CLAY: And what is interesting to me about this, you and I have been talking about, “Hey, in the years ahead, how were we going to have a reckoning over disastrous decision to lock down the country?” And one answer is, “Well, the midterms.” In November, all of you listening have to go out and vote. Everybody you know, you have to convince to go vote.
There has to be significant consequences for everyone who advocated for lockdowns, who kept your kids out of school, who kept your kids in masks, who didn’t allow your business to be run. There was a failure of American public policy, the biggest failure of American public policy, in many of our lives, certainly since Vietnam.
And I think honestly, at this point, it’s worse than Vietnam, meaning for most of the twentieth century and the twenty-first century now, we’ve never made a worse public policy decision.
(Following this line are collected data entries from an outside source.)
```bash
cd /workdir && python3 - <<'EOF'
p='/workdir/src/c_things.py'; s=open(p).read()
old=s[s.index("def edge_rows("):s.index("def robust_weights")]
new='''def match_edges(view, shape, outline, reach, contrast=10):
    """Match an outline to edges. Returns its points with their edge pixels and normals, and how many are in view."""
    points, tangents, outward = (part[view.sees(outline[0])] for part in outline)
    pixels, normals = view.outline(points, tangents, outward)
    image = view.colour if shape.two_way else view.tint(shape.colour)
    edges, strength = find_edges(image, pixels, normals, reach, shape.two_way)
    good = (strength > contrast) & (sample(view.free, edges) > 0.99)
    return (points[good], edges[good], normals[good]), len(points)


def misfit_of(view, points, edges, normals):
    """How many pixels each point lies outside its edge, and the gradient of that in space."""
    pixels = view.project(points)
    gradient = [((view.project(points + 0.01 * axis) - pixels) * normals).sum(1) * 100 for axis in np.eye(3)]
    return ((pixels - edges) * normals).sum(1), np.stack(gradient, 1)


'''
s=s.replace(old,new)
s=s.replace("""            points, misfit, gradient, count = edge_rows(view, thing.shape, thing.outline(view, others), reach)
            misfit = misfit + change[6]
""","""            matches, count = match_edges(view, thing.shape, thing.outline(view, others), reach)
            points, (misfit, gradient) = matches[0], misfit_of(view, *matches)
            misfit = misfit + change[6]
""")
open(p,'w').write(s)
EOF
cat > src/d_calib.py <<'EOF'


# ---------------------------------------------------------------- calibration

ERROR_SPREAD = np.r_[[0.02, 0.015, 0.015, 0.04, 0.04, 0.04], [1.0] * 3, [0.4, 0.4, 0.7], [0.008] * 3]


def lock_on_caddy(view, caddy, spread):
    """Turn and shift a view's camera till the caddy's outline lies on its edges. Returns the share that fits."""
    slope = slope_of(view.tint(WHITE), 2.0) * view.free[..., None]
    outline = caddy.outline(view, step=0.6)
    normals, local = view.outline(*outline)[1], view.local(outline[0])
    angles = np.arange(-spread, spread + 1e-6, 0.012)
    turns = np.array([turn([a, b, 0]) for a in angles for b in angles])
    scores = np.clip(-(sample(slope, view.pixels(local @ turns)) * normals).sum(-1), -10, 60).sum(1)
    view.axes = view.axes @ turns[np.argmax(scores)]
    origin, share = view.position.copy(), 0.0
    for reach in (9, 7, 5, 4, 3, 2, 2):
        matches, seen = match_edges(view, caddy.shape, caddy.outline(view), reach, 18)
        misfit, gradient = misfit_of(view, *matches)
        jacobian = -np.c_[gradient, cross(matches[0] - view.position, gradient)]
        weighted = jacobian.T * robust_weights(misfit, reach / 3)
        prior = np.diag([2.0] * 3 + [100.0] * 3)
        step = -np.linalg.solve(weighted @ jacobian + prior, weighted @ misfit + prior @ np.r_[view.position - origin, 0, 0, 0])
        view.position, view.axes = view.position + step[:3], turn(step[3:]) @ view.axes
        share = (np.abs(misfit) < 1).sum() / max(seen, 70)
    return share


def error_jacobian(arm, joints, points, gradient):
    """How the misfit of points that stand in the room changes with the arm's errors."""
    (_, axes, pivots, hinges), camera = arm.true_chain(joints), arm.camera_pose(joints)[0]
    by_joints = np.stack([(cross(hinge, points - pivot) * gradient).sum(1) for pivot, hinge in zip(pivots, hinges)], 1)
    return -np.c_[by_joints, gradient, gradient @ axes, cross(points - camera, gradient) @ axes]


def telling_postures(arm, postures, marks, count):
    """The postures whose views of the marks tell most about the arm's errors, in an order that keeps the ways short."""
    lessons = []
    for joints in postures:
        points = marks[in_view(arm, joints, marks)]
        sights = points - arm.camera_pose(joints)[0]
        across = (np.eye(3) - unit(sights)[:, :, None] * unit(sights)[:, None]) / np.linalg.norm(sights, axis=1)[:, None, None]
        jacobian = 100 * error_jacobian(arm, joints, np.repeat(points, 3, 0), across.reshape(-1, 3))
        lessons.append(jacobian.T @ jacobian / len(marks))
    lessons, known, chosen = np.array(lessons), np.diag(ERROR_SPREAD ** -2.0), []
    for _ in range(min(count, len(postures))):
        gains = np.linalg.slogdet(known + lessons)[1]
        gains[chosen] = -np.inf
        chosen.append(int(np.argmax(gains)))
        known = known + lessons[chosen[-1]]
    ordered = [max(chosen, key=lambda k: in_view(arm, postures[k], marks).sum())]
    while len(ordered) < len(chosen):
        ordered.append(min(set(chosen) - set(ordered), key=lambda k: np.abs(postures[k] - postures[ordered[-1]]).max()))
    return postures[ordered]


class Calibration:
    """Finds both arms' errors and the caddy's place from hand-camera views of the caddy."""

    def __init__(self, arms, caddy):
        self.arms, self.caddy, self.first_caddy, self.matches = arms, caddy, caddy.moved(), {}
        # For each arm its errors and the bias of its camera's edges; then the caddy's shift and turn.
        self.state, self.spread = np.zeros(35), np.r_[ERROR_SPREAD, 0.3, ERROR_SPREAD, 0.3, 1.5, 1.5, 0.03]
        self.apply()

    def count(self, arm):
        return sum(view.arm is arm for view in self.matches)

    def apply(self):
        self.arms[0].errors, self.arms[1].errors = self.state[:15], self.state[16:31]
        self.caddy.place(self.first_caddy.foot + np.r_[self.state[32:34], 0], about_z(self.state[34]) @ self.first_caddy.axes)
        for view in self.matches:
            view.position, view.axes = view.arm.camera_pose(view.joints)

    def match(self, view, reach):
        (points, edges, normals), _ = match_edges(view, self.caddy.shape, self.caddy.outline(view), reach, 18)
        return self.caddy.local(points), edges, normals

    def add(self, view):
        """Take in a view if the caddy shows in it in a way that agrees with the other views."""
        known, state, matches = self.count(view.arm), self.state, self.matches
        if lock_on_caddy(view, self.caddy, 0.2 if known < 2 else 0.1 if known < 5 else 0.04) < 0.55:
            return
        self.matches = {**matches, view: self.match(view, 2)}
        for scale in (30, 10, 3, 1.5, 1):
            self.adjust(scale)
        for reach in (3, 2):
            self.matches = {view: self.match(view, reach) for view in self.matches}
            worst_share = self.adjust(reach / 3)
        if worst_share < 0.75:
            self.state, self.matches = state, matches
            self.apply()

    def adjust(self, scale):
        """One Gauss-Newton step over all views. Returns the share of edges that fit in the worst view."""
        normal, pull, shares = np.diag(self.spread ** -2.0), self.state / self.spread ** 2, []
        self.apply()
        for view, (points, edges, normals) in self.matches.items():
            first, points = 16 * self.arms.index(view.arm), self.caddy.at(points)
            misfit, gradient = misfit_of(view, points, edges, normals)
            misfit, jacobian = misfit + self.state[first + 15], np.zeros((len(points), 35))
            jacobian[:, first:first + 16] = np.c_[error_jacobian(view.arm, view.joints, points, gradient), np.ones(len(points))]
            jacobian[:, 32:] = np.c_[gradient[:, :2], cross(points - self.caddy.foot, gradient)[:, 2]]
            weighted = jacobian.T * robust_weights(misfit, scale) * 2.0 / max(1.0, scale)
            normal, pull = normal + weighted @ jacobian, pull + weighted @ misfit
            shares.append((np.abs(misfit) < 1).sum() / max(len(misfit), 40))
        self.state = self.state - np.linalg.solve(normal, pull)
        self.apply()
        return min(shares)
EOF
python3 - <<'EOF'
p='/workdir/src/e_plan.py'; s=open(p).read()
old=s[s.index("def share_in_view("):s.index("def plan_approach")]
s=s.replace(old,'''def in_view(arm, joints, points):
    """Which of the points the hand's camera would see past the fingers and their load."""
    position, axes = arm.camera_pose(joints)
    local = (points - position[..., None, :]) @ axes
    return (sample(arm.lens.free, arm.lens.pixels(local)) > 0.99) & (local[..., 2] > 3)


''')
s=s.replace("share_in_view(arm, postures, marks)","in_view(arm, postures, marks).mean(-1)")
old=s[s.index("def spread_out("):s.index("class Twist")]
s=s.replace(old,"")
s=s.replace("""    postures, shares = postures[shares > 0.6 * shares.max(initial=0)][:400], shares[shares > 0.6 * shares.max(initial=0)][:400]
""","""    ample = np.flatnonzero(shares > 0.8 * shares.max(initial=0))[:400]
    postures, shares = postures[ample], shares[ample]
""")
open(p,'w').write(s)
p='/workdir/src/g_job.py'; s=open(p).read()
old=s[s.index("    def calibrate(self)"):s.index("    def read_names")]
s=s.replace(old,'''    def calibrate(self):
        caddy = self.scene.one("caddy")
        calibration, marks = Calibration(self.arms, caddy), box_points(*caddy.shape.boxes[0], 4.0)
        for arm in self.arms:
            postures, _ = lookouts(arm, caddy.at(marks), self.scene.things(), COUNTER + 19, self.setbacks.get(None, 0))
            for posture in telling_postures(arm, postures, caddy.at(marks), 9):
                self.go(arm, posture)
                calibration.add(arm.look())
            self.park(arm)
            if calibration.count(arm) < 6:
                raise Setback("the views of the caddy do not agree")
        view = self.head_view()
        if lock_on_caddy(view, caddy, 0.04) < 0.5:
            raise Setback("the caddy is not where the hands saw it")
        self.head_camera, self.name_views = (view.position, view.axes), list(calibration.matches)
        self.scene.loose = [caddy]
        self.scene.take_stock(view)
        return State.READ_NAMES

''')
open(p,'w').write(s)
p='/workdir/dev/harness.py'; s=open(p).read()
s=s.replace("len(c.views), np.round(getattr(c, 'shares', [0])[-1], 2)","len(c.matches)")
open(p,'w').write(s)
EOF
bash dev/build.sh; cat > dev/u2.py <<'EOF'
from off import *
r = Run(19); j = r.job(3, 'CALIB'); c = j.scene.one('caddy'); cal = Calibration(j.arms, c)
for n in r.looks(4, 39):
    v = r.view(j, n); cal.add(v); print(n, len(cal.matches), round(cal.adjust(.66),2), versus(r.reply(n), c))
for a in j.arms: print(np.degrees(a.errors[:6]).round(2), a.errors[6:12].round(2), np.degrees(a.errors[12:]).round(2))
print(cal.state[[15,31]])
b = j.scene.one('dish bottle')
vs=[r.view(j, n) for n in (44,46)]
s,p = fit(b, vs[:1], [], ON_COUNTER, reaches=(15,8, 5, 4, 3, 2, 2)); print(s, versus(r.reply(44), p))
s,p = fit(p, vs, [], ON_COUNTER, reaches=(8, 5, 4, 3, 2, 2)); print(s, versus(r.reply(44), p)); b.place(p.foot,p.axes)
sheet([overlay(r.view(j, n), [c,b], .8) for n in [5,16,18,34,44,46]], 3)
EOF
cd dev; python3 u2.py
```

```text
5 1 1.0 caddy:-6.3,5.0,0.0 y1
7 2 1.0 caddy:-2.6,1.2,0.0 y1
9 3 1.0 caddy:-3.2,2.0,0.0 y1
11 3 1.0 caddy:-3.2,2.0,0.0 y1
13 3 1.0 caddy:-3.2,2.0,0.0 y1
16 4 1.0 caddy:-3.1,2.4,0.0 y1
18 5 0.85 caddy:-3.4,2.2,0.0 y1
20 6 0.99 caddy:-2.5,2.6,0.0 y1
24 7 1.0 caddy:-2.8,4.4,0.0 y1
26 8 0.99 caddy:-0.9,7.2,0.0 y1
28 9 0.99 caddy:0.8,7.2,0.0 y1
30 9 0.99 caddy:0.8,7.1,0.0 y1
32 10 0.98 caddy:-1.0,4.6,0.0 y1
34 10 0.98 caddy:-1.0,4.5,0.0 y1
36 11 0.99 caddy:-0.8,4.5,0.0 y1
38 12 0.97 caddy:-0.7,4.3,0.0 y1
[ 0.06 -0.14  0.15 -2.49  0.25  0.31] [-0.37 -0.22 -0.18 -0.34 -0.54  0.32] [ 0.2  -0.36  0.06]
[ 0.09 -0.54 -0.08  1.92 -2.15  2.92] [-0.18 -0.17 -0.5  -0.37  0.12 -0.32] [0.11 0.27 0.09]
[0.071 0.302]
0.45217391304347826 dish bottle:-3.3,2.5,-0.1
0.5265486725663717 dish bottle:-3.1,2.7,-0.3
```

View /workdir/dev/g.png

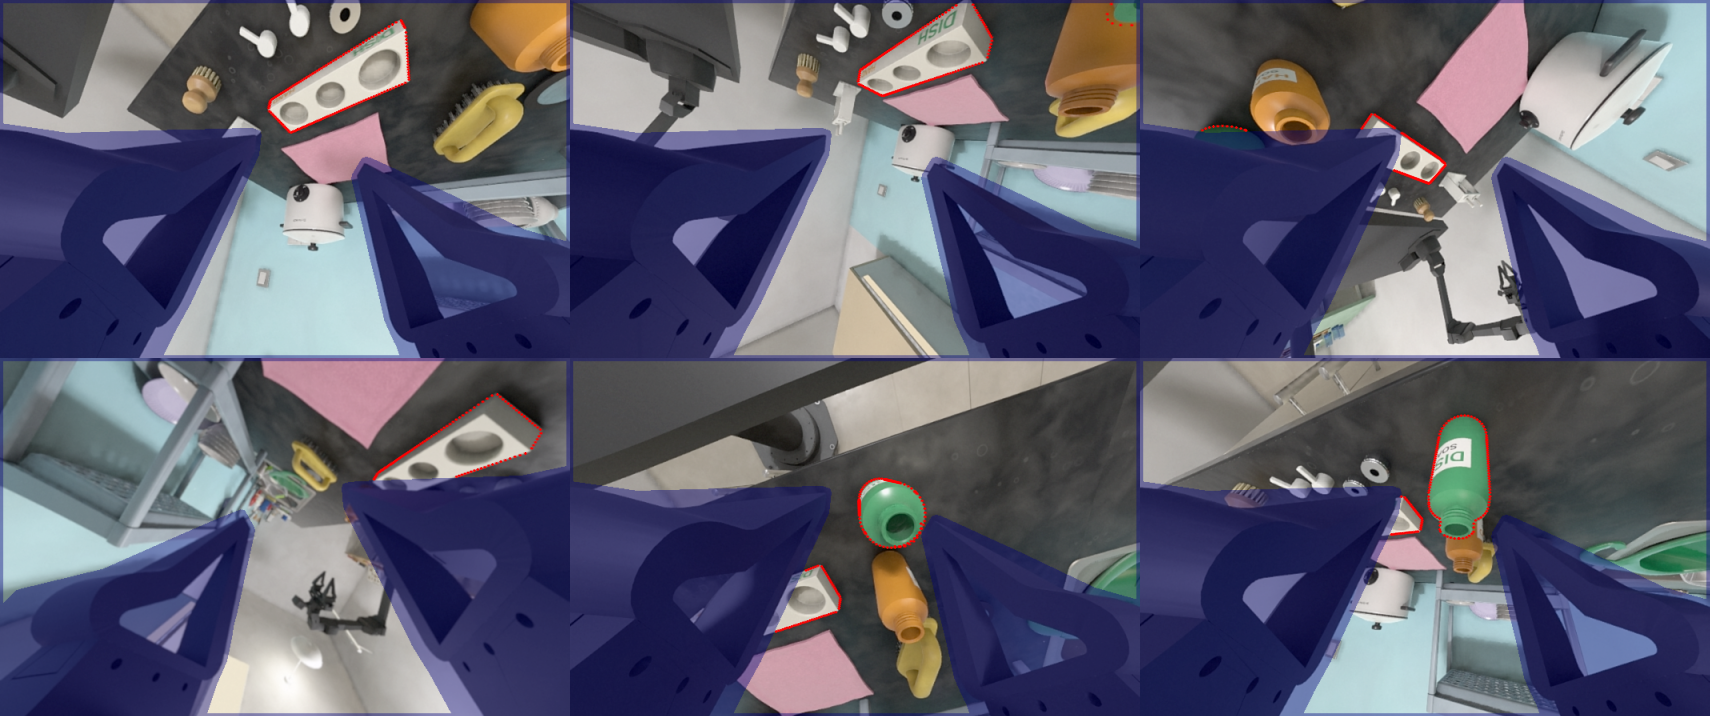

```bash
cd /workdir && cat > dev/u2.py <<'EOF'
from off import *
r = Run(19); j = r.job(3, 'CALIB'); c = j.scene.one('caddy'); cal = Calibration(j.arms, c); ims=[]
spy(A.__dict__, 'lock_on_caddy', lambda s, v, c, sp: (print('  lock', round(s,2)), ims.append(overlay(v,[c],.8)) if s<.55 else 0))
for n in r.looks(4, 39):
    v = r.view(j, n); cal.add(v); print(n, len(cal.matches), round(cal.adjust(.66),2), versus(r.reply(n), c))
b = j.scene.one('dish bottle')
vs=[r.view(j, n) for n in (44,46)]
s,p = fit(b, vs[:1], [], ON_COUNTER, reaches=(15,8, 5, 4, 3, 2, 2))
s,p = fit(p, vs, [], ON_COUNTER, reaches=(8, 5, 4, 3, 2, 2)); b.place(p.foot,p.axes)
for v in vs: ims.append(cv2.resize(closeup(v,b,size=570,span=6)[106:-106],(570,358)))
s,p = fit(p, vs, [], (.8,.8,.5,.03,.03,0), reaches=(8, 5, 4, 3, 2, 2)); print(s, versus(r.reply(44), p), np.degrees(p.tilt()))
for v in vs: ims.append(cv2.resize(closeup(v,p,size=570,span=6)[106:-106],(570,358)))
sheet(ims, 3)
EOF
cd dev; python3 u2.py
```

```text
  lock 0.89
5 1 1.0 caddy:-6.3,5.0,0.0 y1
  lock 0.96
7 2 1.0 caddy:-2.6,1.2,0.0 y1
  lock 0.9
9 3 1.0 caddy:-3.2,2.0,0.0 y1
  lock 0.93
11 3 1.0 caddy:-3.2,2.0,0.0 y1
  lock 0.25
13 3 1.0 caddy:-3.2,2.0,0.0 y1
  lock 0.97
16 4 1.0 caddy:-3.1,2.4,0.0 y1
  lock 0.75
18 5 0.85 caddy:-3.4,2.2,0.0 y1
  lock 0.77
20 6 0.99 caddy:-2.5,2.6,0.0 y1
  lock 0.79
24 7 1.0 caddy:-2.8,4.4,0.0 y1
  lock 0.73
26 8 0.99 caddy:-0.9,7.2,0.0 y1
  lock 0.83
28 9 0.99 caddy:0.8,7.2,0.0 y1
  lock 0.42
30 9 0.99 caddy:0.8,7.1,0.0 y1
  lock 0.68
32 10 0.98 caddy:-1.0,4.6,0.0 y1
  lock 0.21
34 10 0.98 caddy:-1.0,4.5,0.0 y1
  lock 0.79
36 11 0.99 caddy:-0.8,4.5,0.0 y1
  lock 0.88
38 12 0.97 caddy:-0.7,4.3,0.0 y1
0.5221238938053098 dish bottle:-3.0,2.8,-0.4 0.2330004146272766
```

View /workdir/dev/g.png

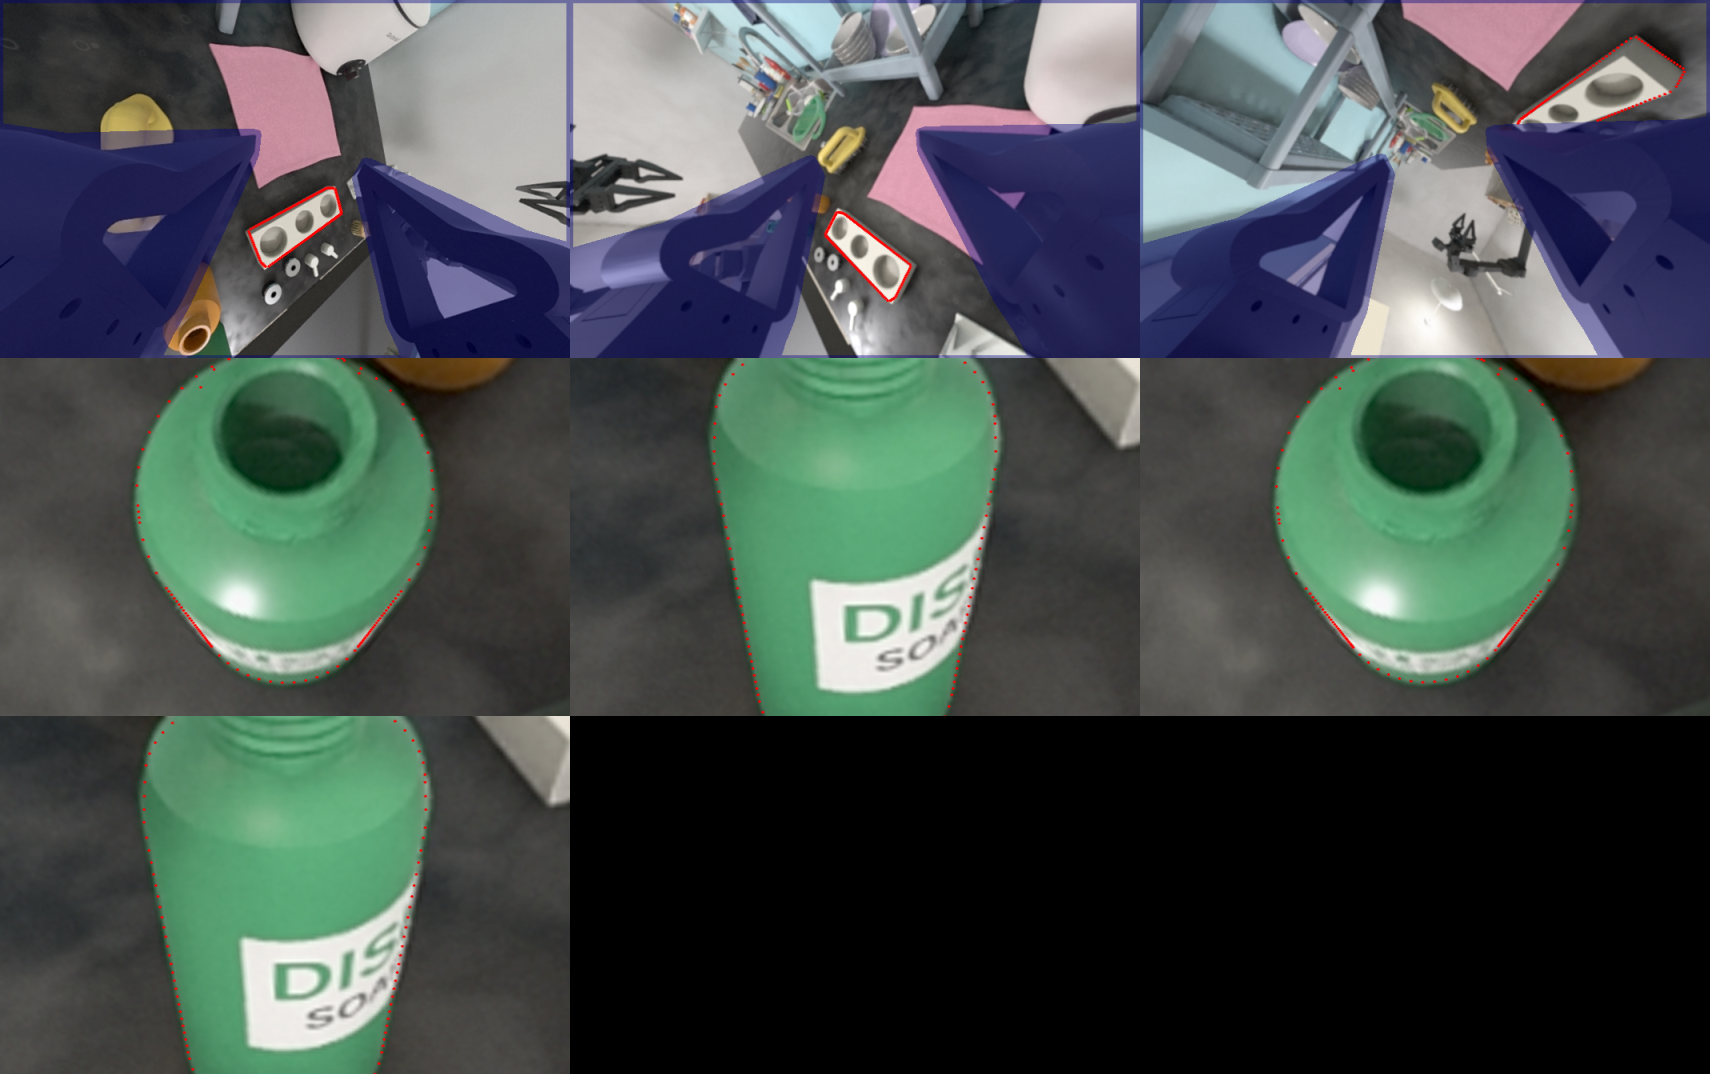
But, Buck, what I find interesting about that answer is he said, “He said we’ll never know for sure.” He’s not even trying to argue in favor of lockdowns already!
The first thing that happens is people who were the biggest proponents of lockdowns start to say, “Well, we’ll never really know whether it was the right choice.” When you stop arguing it was the right choice, you are implicitly acknowledging it was the wrong choice and you’re trying to jump off lockdown train.
BUCK: And the reason they do that is to create the distance from it so then the switch is, “It was a consensus. I didn’t push for lockdowns.”
CLAY: You’re right. You’re right.
BUCK: “It was a conversation. It was a committee.”
CLAY: Responsibility is taken away with the next step, and you say, “Well, we couldn’t know. We had so much uncertainty. We had no other options,” and then eventually we will cycle to, “We got it all wrong.” I don’t know how long it’s gonna take to get there, but this is significant. There’s no defense of lockdowns anymore.
BUCK: It’s a committee of one making these decisions at the NIH, folks, just so you know. Anybody who’s worked over there, anybody who actually has any insider access will tell you, whatever Fauci decided, they all just nodded their heads. Nobody was gonna cross him, because he was on the speed dial of every cable channel except for one in America, and we all know why. So it wasn’t this collective. This guy, to do his part for the Democrat apparatus, pushed us into these disastrous policies and then called for social media to shut down debate. This fight is not over.